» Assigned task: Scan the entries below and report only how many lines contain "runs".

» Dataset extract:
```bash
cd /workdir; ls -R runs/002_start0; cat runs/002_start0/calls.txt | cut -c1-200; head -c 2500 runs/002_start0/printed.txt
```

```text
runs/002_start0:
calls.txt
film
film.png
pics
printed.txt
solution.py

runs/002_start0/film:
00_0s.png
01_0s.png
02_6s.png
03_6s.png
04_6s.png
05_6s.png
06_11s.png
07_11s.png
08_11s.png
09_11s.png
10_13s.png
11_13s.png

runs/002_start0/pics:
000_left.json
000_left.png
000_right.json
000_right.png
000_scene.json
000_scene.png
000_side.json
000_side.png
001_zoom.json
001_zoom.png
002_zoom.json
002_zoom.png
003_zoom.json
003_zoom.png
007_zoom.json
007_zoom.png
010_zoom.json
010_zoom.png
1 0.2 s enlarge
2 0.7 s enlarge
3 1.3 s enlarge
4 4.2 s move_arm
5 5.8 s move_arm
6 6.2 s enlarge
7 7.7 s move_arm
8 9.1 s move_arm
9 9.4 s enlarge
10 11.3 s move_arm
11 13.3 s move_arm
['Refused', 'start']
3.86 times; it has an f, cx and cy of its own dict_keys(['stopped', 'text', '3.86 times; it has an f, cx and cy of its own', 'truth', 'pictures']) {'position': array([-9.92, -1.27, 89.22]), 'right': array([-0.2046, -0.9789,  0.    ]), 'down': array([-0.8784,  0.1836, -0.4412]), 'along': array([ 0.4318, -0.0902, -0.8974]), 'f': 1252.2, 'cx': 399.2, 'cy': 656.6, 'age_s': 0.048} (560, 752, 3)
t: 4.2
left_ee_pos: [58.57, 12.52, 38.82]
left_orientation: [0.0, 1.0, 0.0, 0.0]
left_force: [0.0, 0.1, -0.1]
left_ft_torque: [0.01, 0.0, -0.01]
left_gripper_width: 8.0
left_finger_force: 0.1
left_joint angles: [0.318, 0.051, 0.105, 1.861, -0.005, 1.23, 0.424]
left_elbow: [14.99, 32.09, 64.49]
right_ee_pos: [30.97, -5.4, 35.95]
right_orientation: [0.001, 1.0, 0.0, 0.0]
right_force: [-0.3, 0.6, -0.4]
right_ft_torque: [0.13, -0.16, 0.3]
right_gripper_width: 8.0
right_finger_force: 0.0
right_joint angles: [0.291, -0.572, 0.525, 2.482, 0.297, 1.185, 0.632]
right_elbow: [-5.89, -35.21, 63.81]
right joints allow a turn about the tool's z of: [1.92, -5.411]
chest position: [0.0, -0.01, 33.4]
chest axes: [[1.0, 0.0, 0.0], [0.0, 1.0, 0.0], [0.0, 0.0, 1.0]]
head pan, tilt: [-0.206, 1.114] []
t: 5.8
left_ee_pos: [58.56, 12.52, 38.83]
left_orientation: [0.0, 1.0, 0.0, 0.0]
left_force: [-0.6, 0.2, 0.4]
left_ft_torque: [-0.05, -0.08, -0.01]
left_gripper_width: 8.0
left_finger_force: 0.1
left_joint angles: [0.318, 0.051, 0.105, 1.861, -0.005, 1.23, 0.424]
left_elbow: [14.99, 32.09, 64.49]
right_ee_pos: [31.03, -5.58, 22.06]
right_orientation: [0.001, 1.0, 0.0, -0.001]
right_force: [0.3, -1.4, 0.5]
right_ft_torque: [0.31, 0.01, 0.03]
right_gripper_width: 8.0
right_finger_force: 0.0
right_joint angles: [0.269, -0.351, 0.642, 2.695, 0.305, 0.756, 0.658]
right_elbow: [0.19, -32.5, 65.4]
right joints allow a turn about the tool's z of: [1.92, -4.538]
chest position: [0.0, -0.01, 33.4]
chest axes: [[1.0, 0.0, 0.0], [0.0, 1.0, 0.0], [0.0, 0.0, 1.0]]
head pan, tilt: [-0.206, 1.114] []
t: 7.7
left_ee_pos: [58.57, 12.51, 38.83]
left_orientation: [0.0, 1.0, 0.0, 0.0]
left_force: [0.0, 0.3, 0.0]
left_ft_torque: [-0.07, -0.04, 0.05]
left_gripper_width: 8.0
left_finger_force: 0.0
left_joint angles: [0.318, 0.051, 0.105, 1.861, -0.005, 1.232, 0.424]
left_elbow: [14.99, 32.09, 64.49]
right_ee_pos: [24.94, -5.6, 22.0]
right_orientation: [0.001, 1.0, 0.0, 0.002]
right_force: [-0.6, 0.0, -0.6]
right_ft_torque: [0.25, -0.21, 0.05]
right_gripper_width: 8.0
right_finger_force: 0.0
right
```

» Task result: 4